By DAN MARGOLIES
Kansas News Service
A lawsuit brought by one of 100 military veterans who were sexually abused by a physician assistant at the VA hospital in Leavenworth will determine if the federal government is liable for damages in what the plaintiff’s lawyer described as “the largest sexual abuse scandal in the history of the VA.”
“Countless veterans have never gotten their day in court, have never gotten justice,” the lawyer, Daniel A. Thomas, said in opening statements at the federal trial, which began today. “And more importantly, not a single person from the VA has ever been held accountable.”
The physician assistant, Mark Wisner, was convicted at a criminal trial in 2017 of aggravated sexual battery and aggravated criminal sodomy and sentenced to 15 years and seven months in prison. Around 100 of his victims separately filed civil suits seeking damages against the federal government for his actions as an agent of the government.

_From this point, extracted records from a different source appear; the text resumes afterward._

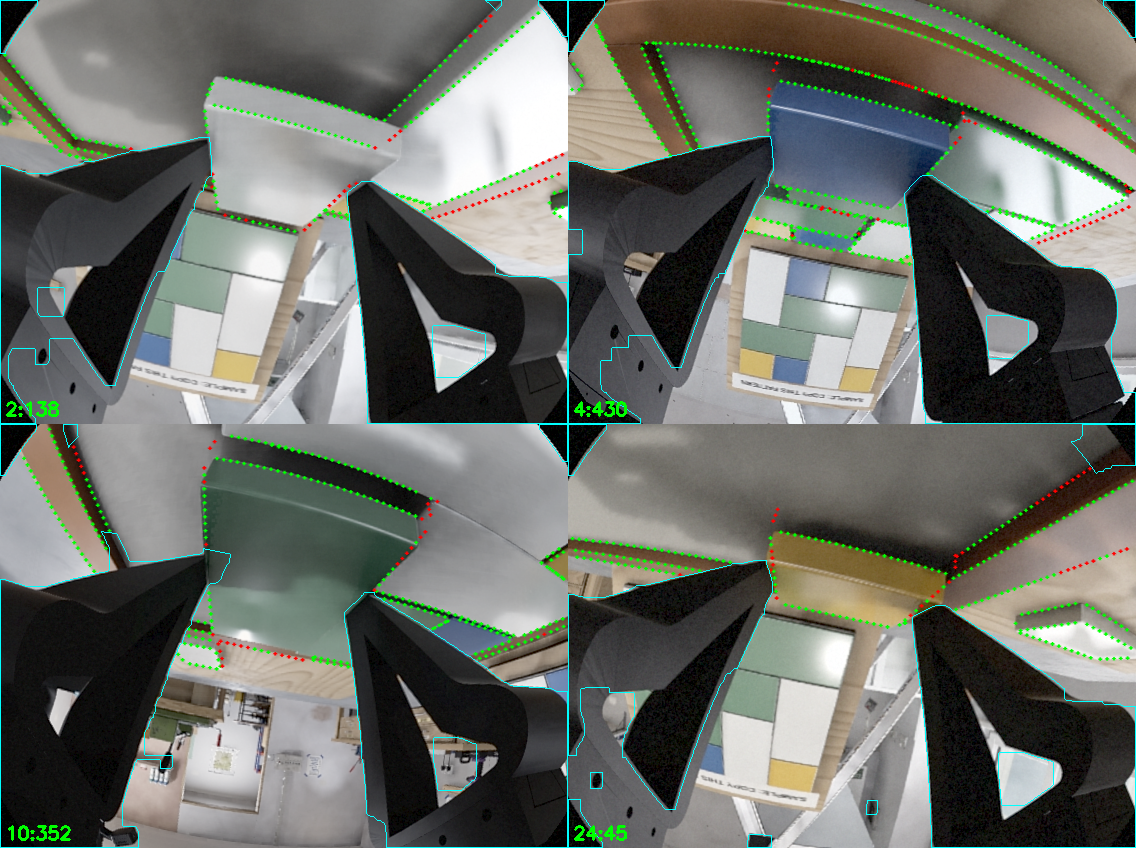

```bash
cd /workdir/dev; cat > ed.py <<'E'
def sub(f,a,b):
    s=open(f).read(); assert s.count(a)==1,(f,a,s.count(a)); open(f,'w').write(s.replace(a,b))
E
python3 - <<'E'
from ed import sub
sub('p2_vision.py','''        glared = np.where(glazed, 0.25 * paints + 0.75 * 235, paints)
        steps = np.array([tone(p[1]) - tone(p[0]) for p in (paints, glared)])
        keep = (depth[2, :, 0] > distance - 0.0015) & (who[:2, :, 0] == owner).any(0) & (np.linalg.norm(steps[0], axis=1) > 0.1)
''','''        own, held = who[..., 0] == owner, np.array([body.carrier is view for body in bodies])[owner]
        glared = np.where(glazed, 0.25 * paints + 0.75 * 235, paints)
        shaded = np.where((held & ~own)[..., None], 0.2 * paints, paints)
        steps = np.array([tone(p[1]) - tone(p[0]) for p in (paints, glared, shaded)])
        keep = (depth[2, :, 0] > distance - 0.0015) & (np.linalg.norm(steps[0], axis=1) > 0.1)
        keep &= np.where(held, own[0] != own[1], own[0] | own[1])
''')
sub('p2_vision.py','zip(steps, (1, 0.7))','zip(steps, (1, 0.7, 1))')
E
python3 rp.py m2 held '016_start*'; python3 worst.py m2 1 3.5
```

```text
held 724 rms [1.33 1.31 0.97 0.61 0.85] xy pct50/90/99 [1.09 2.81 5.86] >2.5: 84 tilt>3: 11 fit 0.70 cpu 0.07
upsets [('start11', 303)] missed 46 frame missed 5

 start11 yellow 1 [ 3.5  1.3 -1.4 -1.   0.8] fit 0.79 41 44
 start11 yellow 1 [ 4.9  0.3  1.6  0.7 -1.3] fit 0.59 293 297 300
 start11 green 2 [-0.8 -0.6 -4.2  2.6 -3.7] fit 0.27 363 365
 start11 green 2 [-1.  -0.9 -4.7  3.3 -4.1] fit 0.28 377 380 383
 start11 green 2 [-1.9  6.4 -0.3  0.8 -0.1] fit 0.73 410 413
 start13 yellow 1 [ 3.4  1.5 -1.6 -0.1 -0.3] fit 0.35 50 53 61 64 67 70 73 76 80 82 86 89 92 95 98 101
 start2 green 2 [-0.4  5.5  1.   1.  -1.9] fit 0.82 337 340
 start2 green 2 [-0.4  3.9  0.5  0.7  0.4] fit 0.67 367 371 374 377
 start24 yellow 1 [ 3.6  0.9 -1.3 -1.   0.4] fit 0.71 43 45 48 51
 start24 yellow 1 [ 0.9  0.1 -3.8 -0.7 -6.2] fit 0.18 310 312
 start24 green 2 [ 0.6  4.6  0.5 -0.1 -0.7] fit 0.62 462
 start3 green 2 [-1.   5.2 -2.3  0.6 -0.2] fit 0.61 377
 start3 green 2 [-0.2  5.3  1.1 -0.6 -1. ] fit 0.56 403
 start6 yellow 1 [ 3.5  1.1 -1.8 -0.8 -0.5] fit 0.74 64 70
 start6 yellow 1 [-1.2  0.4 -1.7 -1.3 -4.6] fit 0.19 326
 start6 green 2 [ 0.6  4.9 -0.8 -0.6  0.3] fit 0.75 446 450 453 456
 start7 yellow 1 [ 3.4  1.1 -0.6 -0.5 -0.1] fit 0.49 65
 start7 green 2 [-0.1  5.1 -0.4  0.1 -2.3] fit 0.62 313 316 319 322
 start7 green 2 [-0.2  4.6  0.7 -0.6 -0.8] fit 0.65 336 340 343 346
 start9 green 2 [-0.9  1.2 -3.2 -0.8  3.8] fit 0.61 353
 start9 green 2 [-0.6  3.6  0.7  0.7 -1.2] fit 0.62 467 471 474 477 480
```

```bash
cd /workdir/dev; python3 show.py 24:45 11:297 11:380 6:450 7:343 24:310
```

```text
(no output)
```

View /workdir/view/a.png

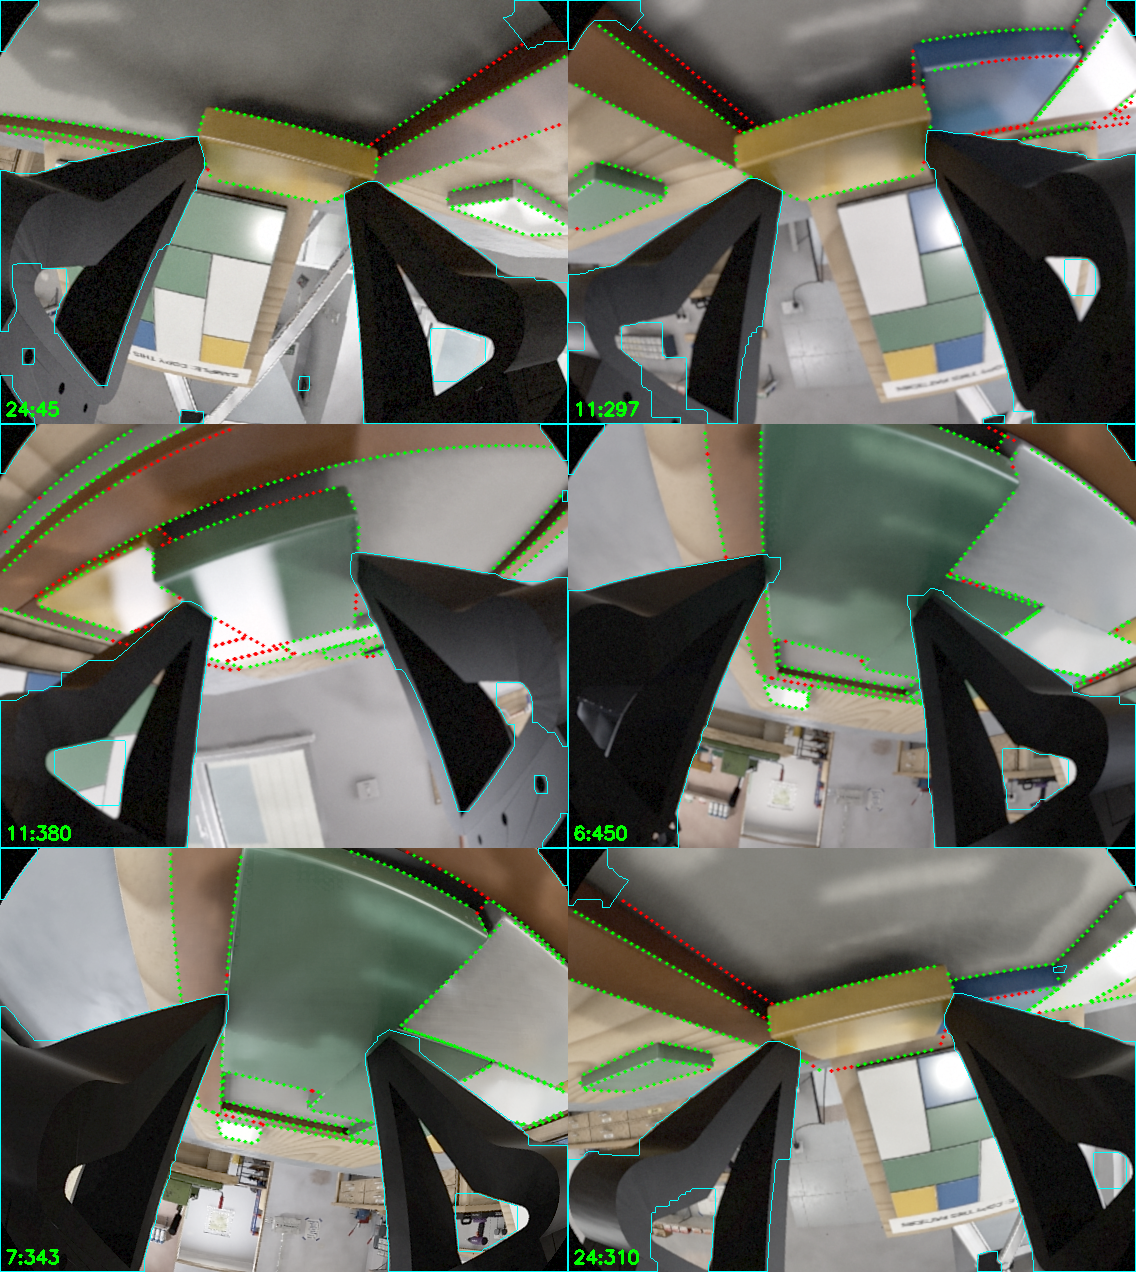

More than 80 of them settled their lawsuits last year for a total of $7 million. But a few of them refused to settle, and the trial of the first of those cases, which got underway this morning via Zoom video conference, will determine whether the government will have to pay out additional damages.
The case is being tried without a jury in federal court in Kansas City, Kansas, before U.S. District Judge Daniel D. Crabtree. The trial is expected to last through the end of the week.
The plaintiff in the case is identified in court documents only by the fictitious name John Doe.
The government does not dispute that Wisner sexually molested veterans of America’s wars in Iraq and Afghanistan, including Doe, by conducting unnecessary genital and rectal exams on them and then overprescribing opioids and other pain medications to make them dependent on him.
“Indeed, all who have heard about these matters cannot help but be outraged,” Justice Department lawyer Larry Eiser, who represents the government in the case, said in his opening statement. “A sexual predator in the guise of a health care provider preying upon wounded warriors – outrageous.”
But the government says that it should not be held liable because Wisner’s conduct was outside the scope of his employment and because the damages Doe is seeking – payment for a lifetime of medical treatment – are excessive.
“We accept that plaintiff was abused by Mr. Wisner,” Eiser told Crabtree. “We accept his version of the facts of his encounters with Mr. Wisner. We will not dispute that he was subjected to unnecessary, ungloved genital examinations of two to three minutes in duration during each and every one of his nine encounters with Mr. Wisner over a two-year period in 2012 to 2014.”
But Eiser said that the plaintiff’s damage claims were unsupported by the evidence and “untethered to reality” because they asked the government to pay for treatment of mental health conditions and other ailments that preceded the plaintiff’s encounters with Wisner.
Thomas, the plaintiff’s attorney, said that his client’s PTSD was exacerbated by Wisner, whom he said was the subject of numerous complaints that the VA failed to follow up and investigate.
One of Wisner’s patients was admitted to a psychiatric unit after he was overheard threatening to kill Wisner, Thomas said. That patient later killed himself.
“They just didn’t believe the victim,” Thomas said. “It’s a scenario that played out repeatedly with Wisner’s victims over a period of years. One hundred victims over six years.”
Earlier this year, another federal judge, Carlos Murguia, threw out the plaintiff’s claims against the government for negligent supervision of Wisner. Murguia found that the plaintiff had failed to assert that claim during an earlier, administrative part of the case.
The case was reassigned to Crabtree in February after Murguia announced his resignation from the court following his public reprimand for sexual harassment and workplace misconduct.